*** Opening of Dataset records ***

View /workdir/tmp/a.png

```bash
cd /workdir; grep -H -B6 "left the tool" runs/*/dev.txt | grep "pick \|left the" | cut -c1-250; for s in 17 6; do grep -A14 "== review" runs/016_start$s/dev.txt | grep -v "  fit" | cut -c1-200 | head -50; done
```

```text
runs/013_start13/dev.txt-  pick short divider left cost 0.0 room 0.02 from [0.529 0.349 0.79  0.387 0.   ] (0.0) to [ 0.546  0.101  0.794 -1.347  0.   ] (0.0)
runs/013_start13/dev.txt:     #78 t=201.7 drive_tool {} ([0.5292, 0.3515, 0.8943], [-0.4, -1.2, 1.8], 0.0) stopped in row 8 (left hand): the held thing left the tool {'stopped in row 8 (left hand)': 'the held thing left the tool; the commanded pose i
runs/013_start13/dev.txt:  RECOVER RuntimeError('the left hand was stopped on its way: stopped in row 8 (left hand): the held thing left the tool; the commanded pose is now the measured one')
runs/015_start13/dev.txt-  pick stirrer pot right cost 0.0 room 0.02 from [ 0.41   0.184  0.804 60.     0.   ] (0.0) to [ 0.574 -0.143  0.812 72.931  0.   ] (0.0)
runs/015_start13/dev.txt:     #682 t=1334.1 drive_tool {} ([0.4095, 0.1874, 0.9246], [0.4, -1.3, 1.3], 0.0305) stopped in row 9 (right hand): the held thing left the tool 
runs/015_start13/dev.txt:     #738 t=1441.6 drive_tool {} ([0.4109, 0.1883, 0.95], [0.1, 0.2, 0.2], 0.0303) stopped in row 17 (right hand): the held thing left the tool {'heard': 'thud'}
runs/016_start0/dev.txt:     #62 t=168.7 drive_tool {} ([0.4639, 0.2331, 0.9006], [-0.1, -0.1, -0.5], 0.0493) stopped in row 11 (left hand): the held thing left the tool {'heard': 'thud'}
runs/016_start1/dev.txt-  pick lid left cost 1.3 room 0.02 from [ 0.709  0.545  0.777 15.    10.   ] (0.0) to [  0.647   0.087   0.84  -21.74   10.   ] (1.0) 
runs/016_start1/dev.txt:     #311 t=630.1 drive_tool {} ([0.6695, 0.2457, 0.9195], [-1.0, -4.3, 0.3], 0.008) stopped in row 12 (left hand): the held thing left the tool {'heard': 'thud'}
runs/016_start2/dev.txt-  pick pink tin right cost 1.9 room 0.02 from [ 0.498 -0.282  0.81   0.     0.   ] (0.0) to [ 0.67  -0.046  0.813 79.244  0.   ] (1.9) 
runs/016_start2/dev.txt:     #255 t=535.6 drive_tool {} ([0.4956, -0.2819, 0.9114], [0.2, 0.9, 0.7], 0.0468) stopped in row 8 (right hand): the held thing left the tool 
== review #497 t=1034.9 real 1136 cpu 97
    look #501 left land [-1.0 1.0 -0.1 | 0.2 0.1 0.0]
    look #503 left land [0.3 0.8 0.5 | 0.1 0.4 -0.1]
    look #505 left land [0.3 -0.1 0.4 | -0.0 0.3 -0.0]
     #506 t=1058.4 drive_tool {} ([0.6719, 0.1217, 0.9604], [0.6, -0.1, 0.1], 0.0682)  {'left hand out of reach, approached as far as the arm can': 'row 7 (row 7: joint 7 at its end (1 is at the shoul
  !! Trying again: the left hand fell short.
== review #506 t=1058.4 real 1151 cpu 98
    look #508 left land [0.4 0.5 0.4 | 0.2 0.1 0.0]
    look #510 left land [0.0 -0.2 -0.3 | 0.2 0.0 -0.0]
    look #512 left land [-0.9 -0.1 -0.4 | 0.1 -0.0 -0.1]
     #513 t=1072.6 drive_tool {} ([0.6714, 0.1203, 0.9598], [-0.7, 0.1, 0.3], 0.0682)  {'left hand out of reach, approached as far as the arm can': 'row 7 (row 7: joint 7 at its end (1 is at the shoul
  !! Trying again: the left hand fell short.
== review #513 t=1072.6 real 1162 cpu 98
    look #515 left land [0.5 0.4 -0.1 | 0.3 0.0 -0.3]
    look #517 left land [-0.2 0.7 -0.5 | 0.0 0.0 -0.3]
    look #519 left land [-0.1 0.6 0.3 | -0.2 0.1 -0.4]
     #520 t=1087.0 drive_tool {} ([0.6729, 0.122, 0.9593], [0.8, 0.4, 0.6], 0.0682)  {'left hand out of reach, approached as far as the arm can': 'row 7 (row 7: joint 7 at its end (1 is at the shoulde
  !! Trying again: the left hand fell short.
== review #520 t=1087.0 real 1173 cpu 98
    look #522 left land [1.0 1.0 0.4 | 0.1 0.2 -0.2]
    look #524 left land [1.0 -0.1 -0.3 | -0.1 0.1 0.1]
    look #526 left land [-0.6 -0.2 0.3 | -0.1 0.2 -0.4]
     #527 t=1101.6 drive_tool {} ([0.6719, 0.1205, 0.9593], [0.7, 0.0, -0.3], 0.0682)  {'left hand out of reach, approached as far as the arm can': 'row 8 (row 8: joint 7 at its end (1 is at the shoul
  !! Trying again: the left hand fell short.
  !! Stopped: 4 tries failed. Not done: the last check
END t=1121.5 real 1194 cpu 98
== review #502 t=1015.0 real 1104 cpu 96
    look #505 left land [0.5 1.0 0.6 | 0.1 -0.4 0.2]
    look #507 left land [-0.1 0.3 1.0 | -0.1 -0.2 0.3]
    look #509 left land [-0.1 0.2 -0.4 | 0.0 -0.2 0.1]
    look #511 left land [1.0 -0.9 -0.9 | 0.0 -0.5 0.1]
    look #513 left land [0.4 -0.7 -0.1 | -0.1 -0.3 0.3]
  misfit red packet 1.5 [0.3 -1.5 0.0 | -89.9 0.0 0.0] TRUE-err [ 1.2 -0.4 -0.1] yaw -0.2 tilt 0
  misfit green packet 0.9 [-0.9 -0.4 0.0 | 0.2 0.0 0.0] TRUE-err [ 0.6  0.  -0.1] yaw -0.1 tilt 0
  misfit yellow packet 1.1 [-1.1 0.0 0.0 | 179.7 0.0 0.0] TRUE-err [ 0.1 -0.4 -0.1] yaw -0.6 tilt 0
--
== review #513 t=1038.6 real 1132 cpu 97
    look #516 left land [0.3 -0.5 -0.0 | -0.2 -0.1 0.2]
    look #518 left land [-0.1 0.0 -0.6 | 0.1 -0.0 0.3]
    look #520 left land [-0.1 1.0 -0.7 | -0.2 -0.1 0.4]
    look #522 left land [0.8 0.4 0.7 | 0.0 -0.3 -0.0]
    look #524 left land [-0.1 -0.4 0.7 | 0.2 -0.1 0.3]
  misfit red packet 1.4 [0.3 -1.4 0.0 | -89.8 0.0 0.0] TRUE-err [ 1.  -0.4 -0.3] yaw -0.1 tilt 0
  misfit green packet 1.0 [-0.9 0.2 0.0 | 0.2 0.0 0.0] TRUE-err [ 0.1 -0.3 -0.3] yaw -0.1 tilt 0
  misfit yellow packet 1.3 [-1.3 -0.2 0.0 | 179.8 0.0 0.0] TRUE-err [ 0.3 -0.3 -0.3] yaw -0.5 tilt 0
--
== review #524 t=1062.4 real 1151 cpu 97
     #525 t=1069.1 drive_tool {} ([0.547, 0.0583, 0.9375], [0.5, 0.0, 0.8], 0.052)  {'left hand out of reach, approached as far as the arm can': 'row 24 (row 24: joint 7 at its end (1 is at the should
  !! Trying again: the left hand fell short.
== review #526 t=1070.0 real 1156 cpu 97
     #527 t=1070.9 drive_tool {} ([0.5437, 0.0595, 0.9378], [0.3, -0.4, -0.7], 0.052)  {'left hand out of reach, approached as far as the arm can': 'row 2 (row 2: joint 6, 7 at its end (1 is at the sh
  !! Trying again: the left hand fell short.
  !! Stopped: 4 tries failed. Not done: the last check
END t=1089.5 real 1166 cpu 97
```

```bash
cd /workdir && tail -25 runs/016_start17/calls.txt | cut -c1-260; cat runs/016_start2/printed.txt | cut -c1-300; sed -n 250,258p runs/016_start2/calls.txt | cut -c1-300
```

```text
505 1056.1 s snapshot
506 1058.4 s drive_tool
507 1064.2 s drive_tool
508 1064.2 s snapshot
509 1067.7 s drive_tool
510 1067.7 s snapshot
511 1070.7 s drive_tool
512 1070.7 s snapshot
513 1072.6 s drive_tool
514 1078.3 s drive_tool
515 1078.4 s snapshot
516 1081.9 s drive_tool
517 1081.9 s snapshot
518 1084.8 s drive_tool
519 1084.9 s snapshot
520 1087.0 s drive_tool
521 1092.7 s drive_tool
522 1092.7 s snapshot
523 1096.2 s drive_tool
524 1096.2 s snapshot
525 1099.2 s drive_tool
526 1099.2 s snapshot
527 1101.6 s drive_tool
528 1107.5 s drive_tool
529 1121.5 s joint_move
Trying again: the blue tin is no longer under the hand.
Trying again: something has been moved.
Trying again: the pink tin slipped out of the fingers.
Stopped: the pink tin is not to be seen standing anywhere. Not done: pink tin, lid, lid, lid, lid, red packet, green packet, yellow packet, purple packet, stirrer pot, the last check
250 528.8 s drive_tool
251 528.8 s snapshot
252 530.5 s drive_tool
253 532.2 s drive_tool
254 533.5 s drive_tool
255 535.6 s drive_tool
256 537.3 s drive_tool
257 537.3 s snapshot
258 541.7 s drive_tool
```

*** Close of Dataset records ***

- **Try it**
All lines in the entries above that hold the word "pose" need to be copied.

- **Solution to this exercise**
runs/013_start13/dev.txt:     #78 t=201.7 drive_tool {} ([0.5292, 0.3515, 0.8943], [-0.4, -1.2, 1.8], 0.0) stopped in row 8 (left hand): the held thing left the tool {'stopped in row 8 (left hand)': 'the held thing left the tool; the commanded pose i
runs/013_start13/dev.txt:  RECOVER RuntimeError('the left hand was stopped on its way: stopped in row 8 (left hand): the held thing left the tool; the commanded pose is now the measured one')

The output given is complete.